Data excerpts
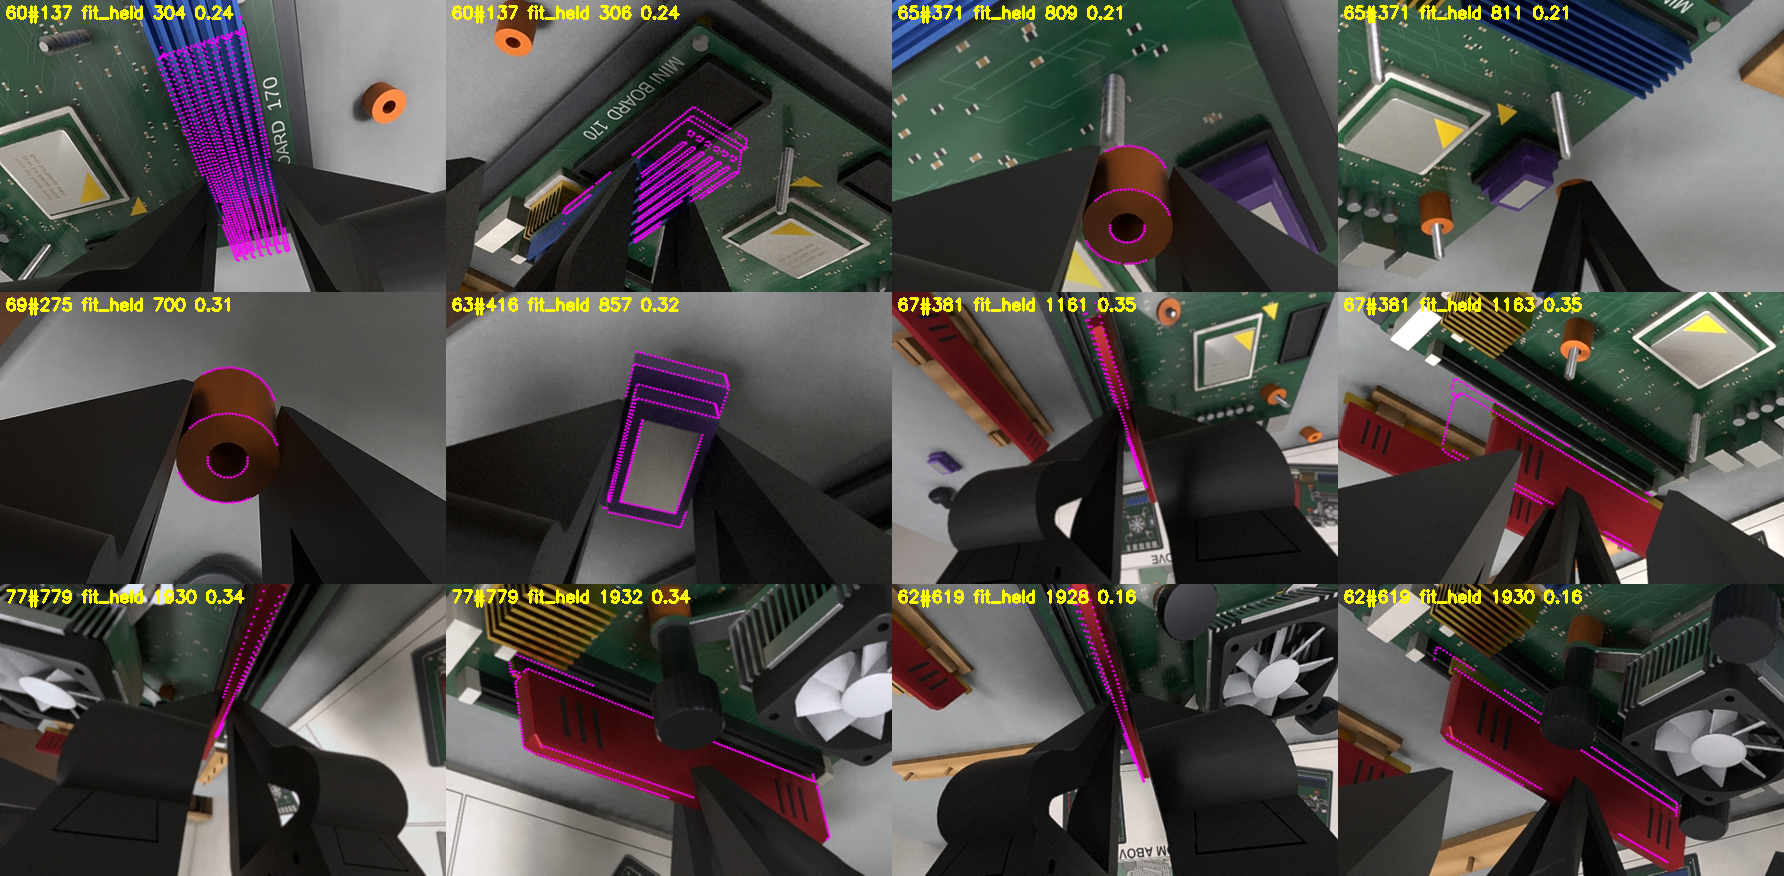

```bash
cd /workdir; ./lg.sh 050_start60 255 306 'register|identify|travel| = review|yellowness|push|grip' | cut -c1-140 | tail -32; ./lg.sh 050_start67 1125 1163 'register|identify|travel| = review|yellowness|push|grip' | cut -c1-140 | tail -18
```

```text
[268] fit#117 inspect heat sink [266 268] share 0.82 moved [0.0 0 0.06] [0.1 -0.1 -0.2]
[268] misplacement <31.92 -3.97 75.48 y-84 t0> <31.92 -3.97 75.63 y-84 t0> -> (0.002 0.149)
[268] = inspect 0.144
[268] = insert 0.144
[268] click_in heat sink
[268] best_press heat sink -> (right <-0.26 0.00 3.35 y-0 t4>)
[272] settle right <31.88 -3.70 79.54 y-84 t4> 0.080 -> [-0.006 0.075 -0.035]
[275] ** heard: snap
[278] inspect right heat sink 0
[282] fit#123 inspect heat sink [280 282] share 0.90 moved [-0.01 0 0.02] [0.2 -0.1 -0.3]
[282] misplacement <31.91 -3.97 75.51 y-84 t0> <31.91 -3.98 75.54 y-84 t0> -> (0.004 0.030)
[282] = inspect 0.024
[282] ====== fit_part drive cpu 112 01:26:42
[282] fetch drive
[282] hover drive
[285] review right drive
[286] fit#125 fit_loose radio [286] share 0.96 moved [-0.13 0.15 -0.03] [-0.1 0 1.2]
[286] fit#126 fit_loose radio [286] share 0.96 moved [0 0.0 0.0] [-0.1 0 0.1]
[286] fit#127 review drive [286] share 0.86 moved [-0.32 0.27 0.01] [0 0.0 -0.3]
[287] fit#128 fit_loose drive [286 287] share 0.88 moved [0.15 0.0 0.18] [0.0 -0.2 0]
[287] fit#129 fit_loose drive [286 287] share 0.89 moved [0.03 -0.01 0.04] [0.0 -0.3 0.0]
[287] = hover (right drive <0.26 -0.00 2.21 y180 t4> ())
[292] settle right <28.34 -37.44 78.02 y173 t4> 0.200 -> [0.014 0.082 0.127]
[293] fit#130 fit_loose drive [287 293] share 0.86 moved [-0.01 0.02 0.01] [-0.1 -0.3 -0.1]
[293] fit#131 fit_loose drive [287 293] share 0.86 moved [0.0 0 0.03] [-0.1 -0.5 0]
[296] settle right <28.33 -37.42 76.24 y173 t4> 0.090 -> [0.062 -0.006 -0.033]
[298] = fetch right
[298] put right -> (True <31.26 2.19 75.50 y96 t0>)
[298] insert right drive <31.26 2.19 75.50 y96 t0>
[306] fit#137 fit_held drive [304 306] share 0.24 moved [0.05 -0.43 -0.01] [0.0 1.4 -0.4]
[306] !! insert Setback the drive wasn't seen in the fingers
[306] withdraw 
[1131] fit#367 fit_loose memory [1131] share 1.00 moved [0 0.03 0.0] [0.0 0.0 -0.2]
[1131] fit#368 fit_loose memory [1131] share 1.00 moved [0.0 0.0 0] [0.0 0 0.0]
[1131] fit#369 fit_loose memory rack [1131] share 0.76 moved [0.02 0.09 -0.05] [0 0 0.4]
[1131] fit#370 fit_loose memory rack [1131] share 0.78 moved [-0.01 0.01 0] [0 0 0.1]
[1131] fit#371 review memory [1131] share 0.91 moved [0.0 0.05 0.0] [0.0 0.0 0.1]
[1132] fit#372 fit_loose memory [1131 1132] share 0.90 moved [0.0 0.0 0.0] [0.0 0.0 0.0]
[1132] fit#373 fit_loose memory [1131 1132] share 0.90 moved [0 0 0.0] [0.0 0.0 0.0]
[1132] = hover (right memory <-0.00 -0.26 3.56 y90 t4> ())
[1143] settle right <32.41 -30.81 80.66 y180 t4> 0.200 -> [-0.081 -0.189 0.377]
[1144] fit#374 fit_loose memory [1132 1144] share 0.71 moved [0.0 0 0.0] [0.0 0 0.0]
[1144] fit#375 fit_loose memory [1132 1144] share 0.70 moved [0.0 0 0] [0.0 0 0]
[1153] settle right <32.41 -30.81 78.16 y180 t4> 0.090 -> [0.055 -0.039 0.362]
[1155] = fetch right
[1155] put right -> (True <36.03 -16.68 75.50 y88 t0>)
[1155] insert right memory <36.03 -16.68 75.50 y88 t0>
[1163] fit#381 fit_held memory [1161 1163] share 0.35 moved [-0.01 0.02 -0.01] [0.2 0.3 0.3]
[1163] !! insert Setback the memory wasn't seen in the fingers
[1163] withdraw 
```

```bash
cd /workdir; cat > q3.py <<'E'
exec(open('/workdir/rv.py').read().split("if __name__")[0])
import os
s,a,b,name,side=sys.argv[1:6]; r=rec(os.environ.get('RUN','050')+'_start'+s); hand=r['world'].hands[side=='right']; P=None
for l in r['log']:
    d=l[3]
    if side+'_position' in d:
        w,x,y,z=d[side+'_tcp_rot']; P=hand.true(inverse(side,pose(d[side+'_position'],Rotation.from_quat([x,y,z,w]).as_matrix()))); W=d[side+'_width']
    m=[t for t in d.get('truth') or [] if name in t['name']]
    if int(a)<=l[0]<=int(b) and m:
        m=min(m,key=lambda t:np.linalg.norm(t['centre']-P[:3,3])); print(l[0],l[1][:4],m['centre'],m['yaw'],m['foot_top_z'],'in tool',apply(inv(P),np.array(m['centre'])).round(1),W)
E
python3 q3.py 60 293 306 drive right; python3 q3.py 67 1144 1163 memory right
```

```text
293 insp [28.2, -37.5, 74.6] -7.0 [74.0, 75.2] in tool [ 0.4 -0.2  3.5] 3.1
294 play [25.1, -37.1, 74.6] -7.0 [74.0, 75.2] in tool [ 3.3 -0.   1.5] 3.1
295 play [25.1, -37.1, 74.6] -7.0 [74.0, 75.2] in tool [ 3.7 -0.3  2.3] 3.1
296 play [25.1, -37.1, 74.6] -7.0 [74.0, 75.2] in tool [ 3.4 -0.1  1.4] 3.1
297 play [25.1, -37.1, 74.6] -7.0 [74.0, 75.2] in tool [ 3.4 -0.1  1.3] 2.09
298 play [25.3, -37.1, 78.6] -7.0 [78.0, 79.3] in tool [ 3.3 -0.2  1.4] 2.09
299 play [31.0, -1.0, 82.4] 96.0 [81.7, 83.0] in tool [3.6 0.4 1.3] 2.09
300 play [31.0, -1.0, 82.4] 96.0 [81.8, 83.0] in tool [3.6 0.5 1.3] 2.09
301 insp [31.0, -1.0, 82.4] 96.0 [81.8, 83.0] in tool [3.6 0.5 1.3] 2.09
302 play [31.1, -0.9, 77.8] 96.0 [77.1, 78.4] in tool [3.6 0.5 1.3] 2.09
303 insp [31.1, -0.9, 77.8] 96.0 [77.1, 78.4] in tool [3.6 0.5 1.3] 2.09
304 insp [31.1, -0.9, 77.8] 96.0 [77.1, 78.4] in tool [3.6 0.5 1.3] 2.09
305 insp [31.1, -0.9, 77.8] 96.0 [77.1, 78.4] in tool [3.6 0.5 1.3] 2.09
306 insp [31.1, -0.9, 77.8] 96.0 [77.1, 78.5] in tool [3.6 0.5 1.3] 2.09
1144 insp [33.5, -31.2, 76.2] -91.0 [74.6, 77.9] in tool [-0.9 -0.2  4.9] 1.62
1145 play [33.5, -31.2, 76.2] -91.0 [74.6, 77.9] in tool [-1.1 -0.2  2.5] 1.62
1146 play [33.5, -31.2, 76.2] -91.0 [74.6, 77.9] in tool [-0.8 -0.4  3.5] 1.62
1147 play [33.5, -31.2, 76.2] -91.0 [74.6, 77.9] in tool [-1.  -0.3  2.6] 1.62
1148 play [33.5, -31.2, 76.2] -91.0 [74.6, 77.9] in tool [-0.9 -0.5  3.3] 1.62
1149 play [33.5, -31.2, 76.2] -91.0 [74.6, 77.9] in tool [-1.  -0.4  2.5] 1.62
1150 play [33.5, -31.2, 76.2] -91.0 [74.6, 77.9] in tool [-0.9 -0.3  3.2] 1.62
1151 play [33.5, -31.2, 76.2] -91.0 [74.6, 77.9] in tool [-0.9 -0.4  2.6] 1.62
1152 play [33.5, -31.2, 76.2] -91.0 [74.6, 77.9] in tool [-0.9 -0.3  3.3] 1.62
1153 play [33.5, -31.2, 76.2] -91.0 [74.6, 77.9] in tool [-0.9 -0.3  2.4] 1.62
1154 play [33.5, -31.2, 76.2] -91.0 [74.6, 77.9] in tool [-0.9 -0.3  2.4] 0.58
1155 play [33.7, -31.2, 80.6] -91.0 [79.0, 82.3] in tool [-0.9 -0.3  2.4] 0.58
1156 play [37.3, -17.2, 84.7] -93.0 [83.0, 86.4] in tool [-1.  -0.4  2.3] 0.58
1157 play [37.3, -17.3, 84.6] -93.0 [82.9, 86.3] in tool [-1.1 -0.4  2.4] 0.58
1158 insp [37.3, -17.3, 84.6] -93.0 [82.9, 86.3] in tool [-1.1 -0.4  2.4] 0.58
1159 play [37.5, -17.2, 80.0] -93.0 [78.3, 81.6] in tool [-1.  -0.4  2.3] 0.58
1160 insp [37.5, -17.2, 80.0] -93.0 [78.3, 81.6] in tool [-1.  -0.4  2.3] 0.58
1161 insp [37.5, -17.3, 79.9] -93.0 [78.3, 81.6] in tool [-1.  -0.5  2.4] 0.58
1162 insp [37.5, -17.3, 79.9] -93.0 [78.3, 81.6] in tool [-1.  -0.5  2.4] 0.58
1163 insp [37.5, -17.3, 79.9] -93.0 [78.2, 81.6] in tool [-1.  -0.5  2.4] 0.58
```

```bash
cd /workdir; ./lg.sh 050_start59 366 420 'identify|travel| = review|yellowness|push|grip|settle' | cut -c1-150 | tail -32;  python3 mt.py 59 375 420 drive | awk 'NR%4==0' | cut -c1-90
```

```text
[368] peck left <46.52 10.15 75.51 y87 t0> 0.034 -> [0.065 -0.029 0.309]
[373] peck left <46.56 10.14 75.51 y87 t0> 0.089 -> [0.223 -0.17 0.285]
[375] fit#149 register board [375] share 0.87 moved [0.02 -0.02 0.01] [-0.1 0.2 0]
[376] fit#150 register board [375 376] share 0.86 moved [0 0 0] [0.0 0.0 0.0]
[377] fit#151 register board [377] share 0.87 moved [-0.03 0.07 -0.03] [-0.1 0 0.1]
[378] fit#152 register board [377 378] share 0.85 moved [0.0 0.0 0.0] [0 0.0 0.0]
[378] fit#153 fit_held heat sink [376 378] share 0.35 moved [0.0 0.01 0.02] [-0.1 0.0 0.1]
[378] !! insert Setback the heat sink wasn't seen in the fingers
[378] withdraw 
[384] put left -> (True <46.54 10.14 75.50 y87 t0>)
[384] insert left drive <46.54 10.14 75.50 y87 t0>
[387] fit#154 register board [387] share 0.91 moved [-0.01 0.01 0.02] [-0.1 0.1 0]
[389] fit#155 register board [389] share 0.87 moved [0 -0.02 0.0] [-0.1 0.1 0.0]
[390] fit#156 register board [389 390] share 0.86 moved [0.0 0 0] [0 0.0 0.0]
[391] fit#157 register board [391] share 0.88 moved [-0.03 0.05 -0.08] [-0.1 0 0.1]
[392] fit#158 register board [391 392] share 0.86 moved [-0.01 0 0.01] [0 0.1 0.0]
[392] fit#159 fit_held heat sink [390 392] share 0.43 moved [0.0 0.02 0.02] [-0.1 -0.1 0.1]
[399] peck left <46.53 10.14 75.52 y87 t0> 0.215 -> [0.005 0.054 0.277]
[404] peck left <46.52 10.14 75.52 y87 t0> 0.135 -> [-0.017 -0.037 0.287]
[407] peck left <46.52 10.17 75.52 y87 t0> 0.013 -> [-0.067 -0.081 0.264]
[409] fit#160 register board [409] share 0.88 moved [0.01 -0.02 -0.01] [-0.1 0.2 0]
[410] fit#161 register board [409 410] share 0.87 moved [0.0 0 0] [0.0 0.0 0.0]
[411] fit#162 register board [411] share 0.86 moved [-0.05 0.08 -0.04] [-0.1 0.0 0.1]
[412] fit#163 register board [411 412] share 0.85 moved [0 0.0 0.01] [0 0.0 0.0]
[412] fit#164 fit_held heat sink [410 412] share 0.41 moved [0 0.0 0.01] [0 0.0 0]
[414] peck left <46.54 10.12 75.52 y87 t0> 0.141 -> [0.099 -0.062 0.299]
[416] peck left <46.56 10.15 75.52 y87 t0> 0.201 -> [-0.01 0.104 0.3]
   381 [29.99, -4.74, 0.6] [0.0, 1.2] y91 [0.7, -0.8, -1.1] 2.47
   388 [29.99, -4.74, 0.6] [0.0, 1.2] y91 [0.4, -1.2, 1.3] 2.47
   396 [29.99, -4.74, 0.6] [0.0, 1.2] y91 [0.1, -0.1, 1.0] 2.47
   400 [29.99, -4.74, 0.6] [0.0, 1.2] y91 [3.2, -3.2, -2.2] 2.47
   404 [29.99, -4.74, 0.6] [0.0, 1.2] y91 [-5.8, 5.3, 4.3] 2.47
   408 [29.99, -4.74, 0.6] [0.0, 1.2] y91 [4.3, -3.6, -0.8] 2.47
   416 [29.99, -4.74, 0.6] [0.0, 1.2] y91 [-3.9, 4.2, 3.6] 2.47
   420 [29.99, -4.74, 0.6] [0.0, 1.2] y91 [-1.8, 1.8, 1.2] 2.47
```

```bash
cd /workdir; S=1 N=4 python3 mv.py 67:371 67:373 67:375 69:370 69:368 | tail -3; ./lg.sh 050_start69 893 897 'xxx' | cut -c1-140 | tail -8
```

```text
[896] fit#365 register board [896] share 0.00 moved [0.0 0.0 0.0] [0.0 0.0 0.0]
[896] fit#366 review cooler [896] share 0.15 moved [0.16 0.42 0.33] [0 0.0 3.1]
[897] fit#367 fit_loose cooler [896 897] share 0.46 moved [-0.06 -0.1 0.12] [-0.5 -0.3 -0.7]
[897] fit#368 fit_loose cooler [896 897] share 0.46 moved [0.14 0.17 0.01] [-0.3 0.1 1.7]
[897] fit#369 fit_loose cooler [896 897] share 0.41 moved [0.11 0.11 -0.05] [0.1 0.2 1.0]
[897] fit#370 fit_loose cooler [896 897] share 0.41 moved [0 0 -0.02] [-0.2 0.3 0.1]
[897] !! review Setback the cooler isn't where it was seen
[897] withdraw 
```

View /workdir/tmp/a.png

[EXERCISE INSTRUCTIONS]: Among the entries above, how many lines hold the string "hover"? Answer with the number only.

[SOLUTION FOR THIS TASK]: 3